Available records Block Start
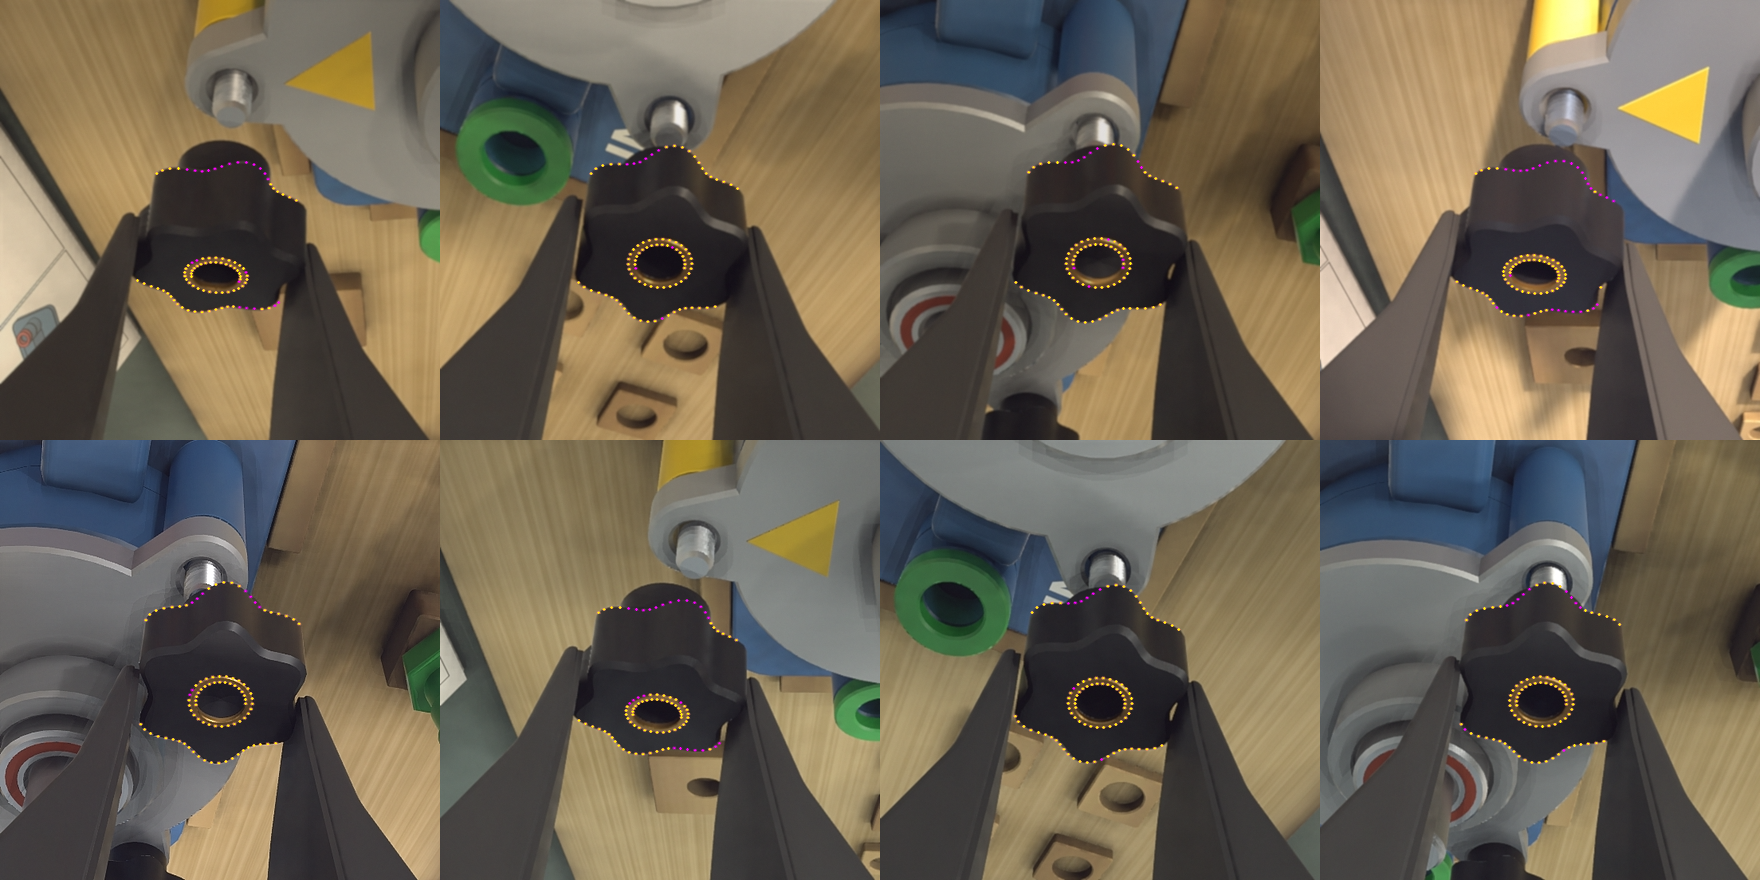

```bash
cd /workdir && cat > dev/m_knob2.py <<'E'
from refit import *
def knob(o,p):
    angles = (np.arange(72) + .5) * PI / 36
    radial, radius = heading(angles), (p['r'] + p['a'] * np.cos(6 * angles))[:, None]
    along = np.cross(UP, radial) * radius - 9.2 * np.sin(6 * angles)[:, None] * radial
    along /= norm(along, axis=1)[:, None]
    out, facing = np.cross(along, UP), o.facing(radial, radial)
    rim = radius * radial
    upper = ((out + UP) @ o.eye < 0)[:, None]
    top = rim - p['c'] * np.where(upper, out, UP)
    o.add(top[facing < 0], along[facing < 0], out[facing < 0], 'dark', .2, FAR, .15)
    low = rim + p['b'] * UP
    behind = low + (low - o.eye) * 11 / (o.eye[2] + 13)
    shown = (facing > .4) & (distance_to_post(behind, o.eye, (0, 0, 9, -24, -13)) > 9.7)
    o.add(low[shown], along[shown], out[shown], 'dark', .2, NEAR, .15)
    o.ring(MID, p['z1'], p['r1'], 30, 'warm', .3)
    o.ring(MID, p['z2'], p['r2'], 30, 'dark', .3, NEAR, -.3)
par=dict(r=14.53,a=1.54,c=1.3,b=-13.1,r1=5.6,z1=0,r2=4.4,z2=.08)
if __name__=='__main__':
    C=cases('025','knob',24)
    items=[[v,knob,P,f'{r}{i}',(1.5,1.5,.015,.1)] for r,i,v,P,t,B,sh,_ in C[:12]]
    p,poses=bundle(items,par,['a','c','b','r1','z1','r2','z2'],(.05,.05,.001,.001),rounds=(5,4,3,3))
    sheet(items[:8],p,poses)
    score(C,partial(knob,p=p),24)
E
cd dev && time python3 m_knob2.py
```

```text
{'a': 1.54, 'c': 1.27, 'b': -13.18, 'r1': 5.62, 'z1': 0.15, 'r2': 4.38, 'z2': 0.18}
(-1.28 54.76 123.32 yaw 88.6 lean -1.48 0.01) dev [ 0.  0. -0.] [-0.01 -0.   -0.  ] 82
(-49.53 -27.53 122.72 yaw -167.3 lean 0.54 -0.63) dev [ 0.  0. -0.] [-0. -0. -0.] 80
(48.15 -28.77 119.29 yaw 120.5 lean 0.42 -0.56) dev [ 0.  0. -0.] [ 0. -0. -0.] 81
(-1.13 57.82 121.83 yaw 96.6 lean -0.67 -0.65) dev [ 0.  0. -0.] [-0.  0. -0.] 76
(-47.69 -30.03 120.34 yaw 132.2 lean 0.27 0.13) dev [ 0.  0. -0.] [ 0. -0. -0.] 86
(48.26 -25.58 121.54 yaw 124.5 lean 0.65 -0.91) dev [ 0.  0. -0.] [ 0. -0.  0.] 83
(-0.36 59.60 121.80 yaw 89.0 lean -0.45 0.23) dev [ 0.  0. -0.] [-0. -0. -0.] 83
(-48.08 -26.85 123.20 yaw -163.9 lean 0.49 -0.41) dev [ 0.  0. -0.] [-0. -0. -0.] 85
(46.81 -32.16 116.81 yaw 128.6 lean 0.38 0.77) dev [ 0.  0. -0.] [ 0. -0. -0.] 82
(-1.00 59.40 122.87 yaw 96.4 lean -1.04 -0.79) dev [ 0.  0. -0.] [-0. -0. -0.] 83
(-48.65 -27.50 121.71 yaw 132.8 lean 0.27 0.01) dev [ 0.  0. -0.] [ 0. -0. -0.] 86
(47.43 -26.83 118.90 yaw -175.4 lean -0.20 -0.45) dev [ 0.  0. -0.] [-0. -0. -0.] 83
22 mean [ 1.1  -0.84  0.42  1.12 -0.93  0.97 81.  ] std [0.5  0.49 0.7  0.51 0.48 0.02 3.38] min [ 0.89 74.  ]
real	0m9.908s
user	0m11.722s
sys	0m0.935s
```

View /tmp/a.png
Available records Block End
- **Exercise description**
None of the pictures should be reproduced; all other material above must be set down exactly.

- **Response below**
```bash
cd /workdir && cat > dev/m_knob2.py <<'E'
from refit import *
def knob(o,p):
    angles = (np.arange(72) + .5) * PI / 36
    radial, radius = heading(angles), (p['r'] + p['a'] * np.cos(6 * angles))[:, None]
    along = np.cross(UP, radial) * radius - 9.2 * np.sin(6 * angles)[:, None] * radial
    along /= norm(along, axis=1)[:, None]
    out, facing = np.cross(along, UP), o.facing(radial, radial)
    rim = radius * radial
    upper = ((out + UP) @ o.eye < 0)[:, None]
    top = rim - p['c'] * np.where(upper, out, UP)
    o.add(top[facing < 0], along[facing < 0], out[facing < 0], 'dark', .2, FAR, .15)
    low = rim + p['b'] * UP
    behind = low + (low - o.eye) * 11 / (o.eye[2] + 13)
    shown = (facing > .4) & (distance_to_post(behind, o.eye, (0, 0, 9, -24, -13)) > 9.7)
    o.add(low[shown], along[shown], out[shown], 'dark', .2, NEAR, .15)
    o.ring(MID, p['z1'], p['r1'], 30, 'warm', .3)
    o.ring(MID, p['z2'], p['r2'], 30, 'dark', .3, NEAR, -.3)
par=dict(r=14.53,a=1.54,c=1.3,b=-13.1,r1=5.6,z1=0,r2=4.4,z2=.08)
if __name__=='__main__':
    C=cases('025','knob',24)
    items=[[v,knob,P,f'{r}{i}',(1.5,1.5,.015,.1)] for r,i,v,P,t,B,sh,_ in C[:12]]
    p,poses=bundle(items,par,['a','c','b','r1','z1','r2','z2'],(.05,.05,.001,.001),rounds=(5,4,3,3))
    sheet(items[:8],p,poses)
    score(C,partial(knob,p=p),24)
E
cd dev && time python3 m_knob2.py
```

```text
{'a': 1.54, 'c': 1.27, 'b': -13.18, 'r1': 5.62, 'z1': 0.15, 'r2': 4.38, 'z2': 0.18}
(-1.28 54.76 123.32 yaw 88.6 lean -1.48 0.01) dev [ 0.  0. -0.] [-0.01 -0.   -0.  ] 82
(-49.53 -27.53 122.72 yaw -167.3 lean 0.54 -0.63) dev [ 0.  0. -0.] [-0. -0. -0.] 80
(48.15 -28.77 119.29 yaw 120.5 lean 0.42 -0.56) dev [ 0.  0. -0.] [ 0. -0. -0.] 81
(-1.13 57.82 121.83 yaw 96.6 lean -0.67 -0.65) dev [ 0.  0. -0.] [-0.  0. -0.] 76
(-47.69 -30.03 120.34 yaw 132.2 lean 0.27 0.13) dev [ 0.  0. -0.] [ 0. -0. -0.] 86
(48.26 -25.58 121.54 yaw 124.5 lean 0.65 -0.91) dev [ 0.  0. -0.] [ 0. -0.  0.] 83
(-0.36 59.60 121.80 yaw 89.0 lean -0.45 0.23) dev [ 0.  0. -0.] [-0. -0. -0.] 83
(-48.08 -26.85 123.20 yaw -163.9 lean 0.49 -0.41) dev [ 0.  0. -0.] [-0. -0. -0.] 85
(46.81 -32.16 116.81 yaw 128.6 lean 0.38 0.77) dev [ 0.  0. -0.] [ 0. -0. -0.] 82
(-1.00 59.40 122.87 yaw 96.4 lean -1.04 -0.79) dev [ 0.  0. -0.] [-0. -0. -0.] 83
(-48.65 -27.50 121.71 yaw 132.8 lean 0.27 0.01) dev [ 0.  0. -0.] [ 0. -0. -0.] 86
(47.43 -26.83 118.90 yaw -175.4 lean -0.20 -0.45) dev [ 0.  0. -0.] [-0. -0. -0.] 83
22 mean [ 1.1  -0.84  0.42  1.12 -0.93  0.97 81.  ] std [0.5  0.49 0.7  0.51 0.48 0.02 3.38] min [ 0.89 74.  ]
real	0m9.908s
user	0m11.722s
sys	0m0.935s
```

View /tmp/a.png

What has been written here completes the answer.